The state set aside $100 million — money that flowed into state coffers in 2005 — to create pilot programs driven by front-line educators. Initially, it paid for things such as tutoring, discipline specialists and English-language instructors. If successful, they could be replicated elsewhere.

“I feel like we made steady gains in student achievement” under the program, said Keith Rheault, Nevada superintendent of schools. “Teachers and principals took ownership of the programs. It was some of the best money we ever spent.”

Then came the Great Recession. When Gibbons and lawmakers set about slashing the budget, the money to spur innovation in schools was among the first cuts.

Higher education, which experts say is a key driver to economic diversification here, was also hit, losing 700 employees, a drop of 5.5 percent from 2008. About 35 programs, degrees and academic centers have been eliminated or are likely to be.

Among the programs that have been eliminated: educational leadership.

The experience of the past two years underscores why talk of bright futures must turn to how the state improves fundamental services such as education.

It’s hard to sell CEOs on a state when you can’t assure them that their children and their employees’ children will receive a good education.
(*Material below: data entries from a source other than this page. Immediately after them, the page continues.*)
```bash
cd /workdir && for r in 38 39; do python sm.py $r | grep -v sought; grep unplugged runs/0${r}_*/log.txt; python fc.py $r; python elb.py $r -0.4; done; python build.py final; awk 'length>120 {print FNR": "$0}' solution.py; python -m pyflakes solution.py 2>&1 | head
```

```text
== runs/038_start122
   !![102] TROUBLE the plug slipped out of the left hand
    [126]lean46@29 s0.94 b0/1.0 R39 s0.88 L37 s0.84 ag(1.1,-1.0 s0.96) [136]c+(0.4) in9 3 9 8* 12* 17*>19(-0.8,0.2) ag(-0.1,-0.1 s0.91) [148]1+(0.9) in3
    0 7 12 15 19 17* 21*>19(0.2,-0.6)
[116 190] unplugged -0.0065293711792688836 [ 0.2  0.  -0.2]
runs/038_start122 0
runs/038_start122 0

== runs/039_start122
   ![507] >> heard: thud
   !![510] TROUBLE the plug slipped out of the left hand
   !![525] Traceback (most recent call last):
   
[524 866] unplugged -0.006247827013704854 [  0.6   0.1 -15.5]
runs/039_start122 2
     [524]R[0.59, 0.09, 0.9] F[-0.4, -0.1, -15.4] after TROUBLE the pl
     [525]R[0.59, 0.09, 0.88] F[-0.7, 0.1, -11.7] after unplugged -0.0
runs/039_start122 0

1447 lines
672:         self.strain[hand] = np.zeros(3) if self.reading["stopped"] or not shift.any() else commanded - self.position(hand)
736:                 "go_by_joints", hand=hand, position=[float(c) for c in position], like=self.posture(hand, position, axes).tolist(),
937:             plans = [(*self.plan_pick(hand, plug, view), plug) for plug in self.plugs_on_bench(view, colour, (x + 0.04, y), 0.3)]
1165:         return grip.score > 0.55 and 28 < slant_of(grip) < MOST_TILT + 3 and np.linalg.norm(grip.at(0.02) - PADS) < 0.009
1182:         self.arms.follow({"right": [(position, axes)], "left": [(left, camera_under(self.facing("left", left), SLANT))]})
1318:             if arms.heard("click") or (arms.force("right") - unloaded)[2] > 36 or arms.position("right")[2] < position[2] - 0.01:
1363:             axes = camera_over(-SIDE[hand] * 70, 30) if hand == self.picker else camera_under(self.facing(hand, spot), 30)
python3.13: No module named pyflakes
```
“If we do not close educational attainment gaps, nothing else will attract business,” said Robert Lang, director of Brookings Mountain West, a public policy think tank at UNLV.

“At some point we are just going to have to invest in our own future and say it’s in all our best interests to spend the money,” said Jeremy Aguero, principal of the consulting firm Applied Analysis.

Sandoval has said the state can improve its education system without additional money.

In response to Friday’s news that the state’s unemployment rate had inched higher, Sandoval cited it as a reason “why I’ve said we cannot burden struggling businesses with tax increases ... We must allow sunsetting taxes to expire at the end of June and provide businesses the environment in which to begin hiring again.”

Under Sandoval’s budget, Nevada’s largest businesses will see their payroll taxes drop to pre-2009 levels. The sales tax the average Nevadan pays on goods will also go down.


It would be easy to point to the crisis and say the governor and Legislature are finally going to get serious about solving the state’s long-term social and educational problems and address a system of taxation that will lead to structural budget deficits for as far as the eye can see.

Lawmakers in charge of the budget two years ago acknowledge that they relied on short-term fixes, but deny it was political expediency. Rather, a stubborn and disengaged governor and the need to override threatened vetoes derailed their ability to make lasting changes.

“While temporary fixes are difficult, permanent fixes are near impossible without a great deal of work and consensus,” former Assembly Speaker Barbara Buckley, D-Las Vegas, said.

Barbara Buckley

Barbara Buckley

Still, some economists say that in a crisis short-term fixes are about all a state can do, especially in a state such as Nevada that is dependent on consumer spending and the national economy to fund its government.

Some economists, those who adhere to the Keynesian school of thought, think government spending should be maintained as governments are the only entities capable of spending in a recession.

But that line of economic thinking often gets caught up in politics. “Instead of people staying rational, they say ‘that’s government spending and that’s wrong by definition,’ ” says John Restrepo, an economist and principal of Restrepo Consulting Group. “That’s how politicized things are.”

Although the governor and lawmakers may be capable of only short-term fixes in a crisis, they should also be laying the groundwork for a recovery, experts say.

However, seasoned observers, having watched the Nevada Legislature kick the can down the proverbial road session after session, believe the governor and lawmakers will likely take the path of least resistance.

This in turn creates space, however, for elected officials to step up to the lonely, quiet stage, and go big.

Sun reporters David McGrath Schwartz, J. Patrick Coolican and Delen Goldberg contributed to this story.